Fanny would never have been called a cultural hermit in 1869, if what she did as a younger woman stuck with her later on. From the 1840’s and beyond, she wrote many secular works to commend events of the times in which she lived. These included poems about abolition, the Civil War, and presidents. Locally, she probably knew about the Booth Theater that opened at 23rd Street & 6th Avenue, that the construction of the Brooklyn Bridge had begun, and about the first American steeplechase horse race in Westchester, NY. Nationally, how could she have missed that treason charges were dropped against former Confederate States president Jefferson Davis, of the inauguration of the new president Ulysses Grant, that the US Congress upped the number of Supreme Court justices from seven to nine, and that Thomas Edison patented the first voting machine in June 1869? Did she feel liberated when US women were first given the right to vote in the Wyoming territory in December? Do you suppose a mine fire in Avondale, Pennsylvania that killed 179 miners in September 1869 grieved her? Did she, a one-time popular music composer, hear that the German composers Wagner and Brahms premiered “Rhine Gold” and the “Liebeslieder Walz” in September and October? Did the Suez Canal opening in Egypt in November enlarge her world, even indirectly? Was she intrigued to try William Semple’s newly patented chewing gum?  

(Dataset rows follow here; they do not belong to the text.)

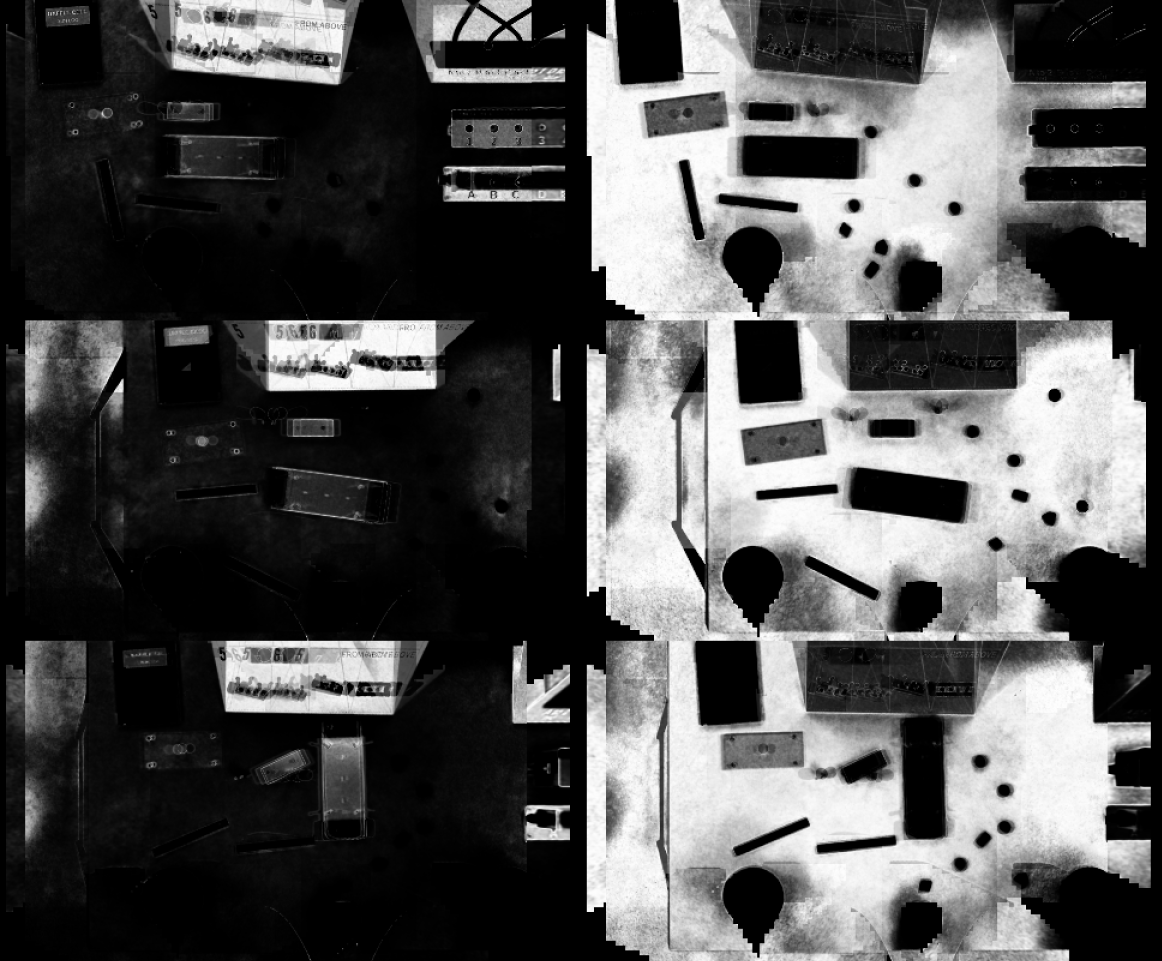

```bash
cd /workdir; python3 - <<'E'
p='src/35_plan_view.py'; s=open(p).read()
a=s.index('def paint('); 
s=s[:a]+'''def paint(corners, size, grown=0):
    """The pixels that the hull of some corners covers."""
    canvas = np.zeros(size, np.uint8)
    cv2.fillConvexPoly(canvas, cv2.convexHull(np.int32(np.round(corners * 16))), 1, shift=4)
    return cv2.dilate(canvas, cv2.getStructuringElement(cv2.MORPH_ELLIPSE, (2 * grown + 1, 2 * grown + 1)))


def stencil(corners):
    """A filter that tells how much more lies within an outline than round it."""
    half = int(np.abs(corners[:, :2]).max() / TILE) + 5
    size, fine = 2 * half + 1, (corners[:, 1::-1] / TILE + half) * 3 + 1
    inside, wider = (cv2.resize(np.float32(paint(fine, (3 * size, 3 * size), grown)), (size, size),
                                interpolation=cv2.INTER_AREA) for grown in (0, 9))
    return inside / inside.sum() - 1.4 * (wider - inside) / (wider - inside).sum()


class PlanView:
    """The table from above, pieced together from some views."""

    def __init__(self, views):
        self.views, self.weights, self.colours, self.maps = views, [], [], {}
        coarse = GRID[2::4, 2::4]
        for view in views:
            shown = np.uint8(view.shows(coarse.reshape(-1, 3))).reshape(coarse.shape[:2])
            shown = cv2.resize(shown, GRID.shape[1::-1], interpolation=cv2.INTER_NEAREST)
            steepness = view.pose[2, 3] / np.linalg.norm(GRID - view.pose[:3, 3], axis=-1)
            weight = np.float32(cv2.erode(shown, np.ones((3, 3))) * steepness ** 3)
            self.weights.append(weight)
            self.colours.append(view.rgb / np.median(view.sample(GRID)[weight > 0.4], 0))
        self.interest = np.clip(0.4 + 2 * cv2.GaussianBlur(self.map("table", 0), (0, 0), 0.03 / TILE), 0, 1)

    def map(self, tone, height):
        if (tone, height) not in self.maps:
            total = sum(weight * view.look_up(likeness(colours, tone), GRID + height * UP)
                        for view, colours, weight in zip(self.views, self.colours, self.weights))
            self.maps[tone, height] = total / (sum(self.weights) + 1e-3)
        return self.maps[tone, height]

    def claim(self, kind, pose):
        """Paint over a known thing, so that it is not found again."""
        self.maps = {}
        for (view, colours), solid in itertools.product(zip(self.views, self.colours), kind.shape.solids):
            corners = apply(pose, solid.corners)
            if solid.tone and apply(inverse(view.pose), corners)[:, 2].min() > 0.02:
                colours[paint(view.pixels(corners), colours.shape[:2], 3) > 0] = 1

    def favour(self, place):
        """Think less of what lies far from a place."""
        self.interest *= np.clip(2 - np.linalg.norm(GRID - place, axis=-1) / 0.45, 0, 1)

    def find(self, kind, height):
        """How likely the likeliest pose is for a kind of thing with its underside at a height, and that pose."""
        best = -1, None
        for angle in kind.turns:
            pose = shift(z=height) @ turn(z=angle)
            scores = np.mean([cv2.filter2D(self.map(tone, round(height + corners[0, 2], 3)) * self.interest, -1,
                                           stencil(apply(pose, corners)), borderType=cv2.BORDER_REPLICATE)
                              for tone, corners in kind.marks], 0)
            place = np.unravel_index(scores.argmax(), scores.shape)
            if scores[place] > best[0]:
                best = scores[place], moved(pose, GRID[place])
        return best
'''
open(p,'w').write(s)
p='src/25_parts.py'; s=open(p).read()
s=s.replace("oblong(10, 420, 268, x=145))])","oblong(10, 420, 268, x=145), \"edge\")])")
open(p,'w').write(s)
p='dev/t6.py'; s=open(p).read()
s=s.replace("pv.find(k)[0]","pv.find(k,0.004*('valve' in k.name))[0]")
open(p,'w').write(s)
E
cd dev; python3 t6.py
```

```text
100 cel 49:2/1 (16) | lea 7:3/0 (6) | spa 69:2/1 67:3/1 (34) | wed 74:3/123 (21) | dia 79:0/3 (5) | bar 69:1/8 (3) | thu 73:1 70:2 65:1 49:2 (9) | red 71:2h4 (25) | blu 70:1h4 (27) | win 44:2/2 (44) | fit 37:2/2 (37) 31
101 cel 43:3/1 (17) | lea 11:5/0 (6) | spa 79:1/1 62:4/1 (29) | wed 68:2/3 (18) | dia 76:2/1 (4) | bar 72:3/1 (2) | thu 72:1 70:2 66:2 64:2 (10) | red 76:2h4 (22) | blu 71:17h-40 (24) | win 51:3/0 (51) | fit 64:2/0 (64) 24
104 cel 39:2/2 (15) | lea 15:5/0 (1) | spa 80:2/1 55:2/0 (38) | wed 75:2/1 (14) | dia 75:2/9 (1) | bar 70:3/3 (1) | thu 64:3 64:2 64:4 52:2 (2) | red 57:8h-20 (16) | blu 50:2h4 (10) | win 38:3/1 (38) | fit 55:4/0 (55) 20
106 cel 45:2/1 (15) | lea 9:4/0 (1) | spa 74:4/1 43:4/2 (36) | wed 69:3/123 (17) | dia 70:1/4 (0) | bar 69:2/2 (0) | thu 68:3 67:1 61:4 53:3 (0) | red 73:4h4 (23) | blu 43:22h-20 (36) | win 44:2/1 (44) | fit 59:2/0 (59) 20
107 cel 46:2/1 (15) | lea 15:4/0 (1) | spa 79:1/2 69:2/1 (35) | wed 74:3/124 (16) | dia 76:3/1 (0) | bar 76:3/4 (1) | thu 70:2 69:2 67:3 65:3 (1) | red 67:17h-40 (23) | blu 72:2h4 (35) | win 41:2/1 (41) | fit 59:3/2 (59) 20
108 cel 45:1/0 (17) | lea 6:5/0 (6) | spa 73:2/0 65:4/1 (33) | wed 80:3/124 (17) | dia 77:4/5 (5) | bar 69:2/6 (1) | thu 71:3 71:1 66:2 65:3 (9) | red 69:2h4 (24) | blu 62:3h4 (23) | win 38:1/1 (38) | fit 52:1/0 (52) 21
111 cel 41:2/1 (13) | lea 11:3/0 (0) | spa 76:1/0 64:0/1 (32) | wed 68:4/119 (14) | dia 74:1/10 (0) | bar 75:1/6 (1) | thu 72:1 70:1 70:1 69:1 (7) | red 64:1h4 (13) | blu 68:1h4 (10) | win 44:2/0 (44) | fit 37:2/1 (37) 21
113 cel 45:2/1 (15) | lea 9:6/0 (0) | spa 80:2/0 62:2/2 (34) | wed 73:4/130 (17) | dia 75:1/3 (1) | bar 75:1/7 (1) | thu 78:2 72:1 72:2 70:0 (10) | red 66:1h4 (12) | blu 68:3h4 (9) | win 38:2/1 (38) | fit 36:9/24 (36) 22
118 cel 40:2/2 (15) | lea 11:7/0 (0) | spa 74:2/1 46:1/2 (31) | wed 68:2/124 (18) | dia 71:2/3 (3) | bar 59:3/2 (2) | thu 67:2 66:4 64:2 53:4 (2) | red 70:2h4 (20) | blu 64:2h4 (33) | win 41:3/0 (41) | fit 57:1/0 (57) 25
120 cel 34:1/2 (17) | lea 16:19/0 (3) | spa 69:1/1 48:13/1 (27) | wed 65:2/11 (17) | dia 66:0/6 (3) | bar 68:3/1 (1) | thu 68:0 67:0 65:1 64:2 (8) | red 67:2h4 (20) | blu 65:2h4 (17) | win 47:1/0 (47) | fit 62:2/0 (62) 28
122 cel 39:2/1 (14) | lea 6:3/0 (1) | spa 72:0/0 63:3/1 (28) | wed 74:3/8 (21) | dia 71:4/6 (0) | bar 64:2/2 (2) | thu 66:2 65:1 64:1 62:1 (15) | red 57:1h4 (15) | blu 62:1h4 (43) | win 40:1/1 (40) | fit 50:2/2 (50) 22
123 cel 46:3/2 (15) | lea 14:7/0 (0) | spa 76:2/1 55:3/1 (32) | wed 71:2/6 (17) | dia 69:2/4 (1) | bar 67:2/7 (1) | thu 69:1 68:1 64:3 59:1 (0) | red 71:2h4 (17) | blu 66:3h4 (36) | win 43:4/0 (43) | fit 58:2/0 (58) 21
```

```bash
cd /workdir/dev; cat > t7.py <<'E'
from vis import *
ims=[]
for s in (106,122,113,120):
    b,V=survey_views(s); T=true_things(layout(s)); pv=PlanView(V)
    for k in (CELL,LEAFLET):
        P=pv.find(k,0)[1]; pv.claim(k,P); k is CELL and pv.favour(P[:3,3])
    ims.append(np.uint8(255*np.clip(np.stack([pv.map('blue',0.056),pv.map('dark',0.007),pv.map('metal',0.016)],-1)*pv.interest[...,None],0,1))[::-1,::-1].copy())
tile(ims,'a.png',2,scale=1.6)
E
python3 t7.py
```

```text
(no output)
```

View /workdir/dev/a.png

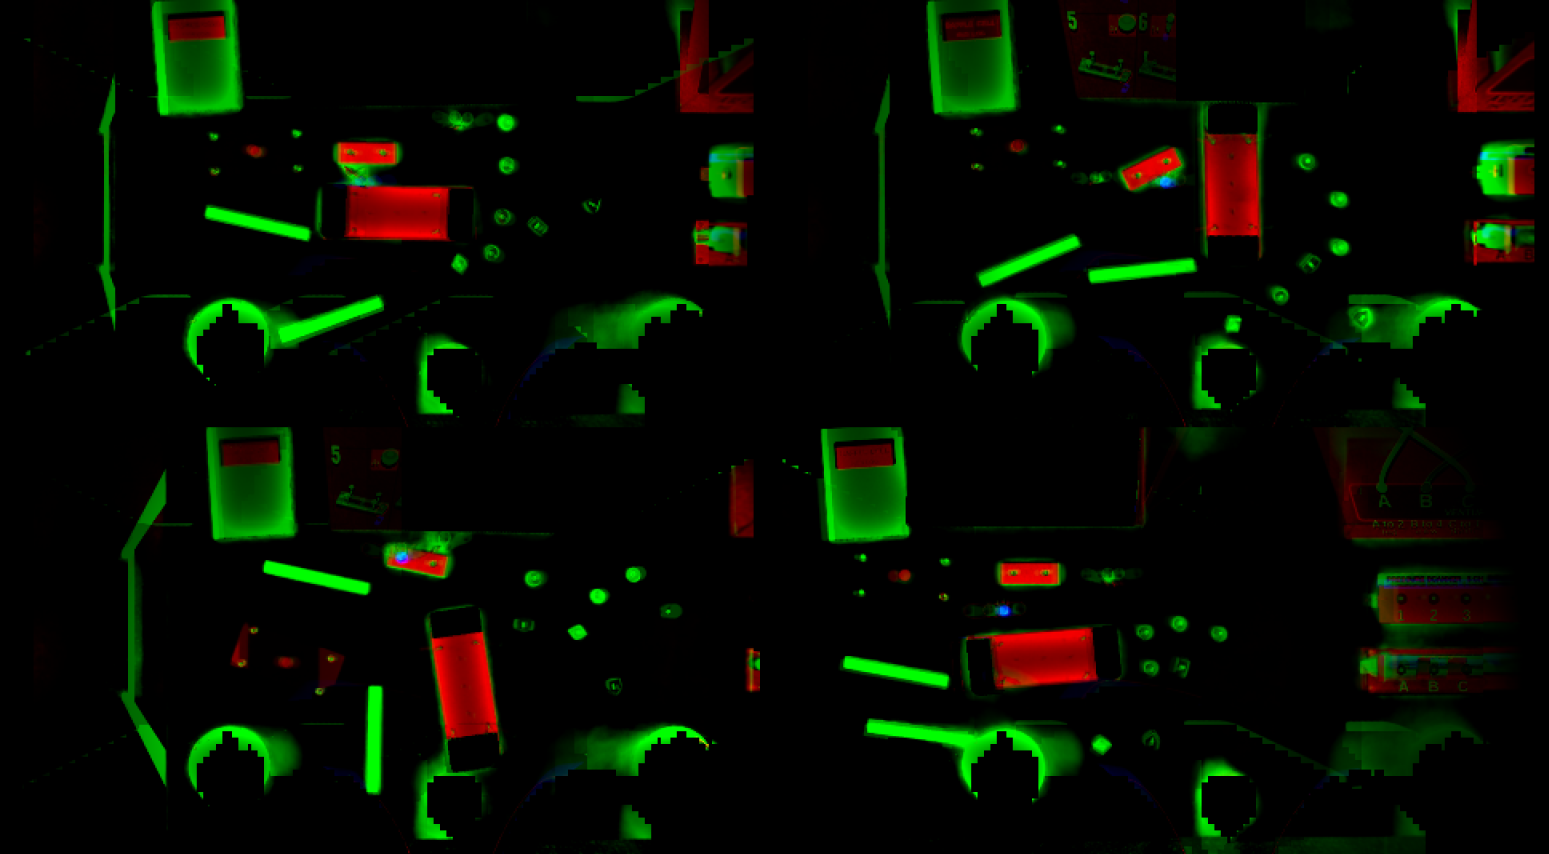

From the sublime to the mundane, Fanny Crosby probably heard about or had an opinion about much of the world’s events in 1869. But, no composer, even one as talented and sensitive (though blind) as Fanny Crosby, can sum up in one song all that goes on in his or her world. Fanny didn’t try. Instead, pass all your world through one lens…even if that eyepiece cannot see the physical.

Information on the song was obtained from the book “Amazing Grace – 366 Inspiring Hymn Stories for Daily Devotions”, by Kenneth W. Osbeck, 1990.